The core complexity of No Man’s Sky is unbelievably simple: the universe is large and lonely, and you are, in comparison, insignificant. Players pick up on this coded meaning almost immediately—each planet is essentially desolate, minus a few randomly generated animals and maybe a dozen NPCs—and unlike the narrative-focused games I discussed above, No Man’s Sky isn’t a short experience. Traveling to the center of the universe takes dozens of hours. Cibele doesn’t work if you extrapolate its short and pointed story over thirty hours.
If gamers and critics are going to move away from fun as the central criterion in reviewing games that actively avoid and resist Csikszentmihalyi’s flow, they must instead assess core complexity. This can be achieved via old media-styled narrative chunks like in Cibele or Gone Home, but it can also be conveyed through gameplay alone, through human computer interaction or even old-school human to human interaction in the case of Pokemon Go.

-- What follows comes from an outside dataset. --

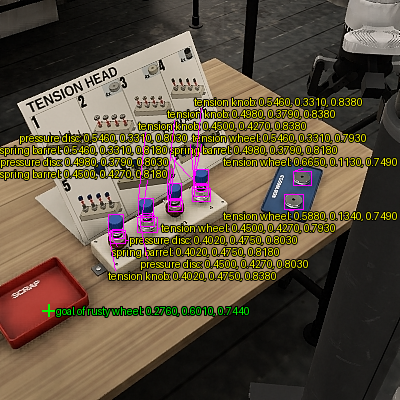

Early in No Man’s Sky, I felt a moment of true core complexity. I was still attempting to power my first spaceship’s hyperdrive and had ventured across a radioactive wasteland in search of some final holy doodad. Instead, I cleared a bluff and discovered a desert that was completely empty minus a small series of interlocking tubes—an outpost! I cautiously steered my jet pack toward it and ran inside, hopeful that I’d find another alien, somebody, anything, a way to buy the last item I needed to finally escape the solar system. Instead, the outpost was in disarray, overrun with red vines, and it became clear to me just how lonely an experience No Man’s Sky was, how isolating and borderline anxiety-inducing for an extrovert like me.
I just didn’t realize this was everything the game had to say.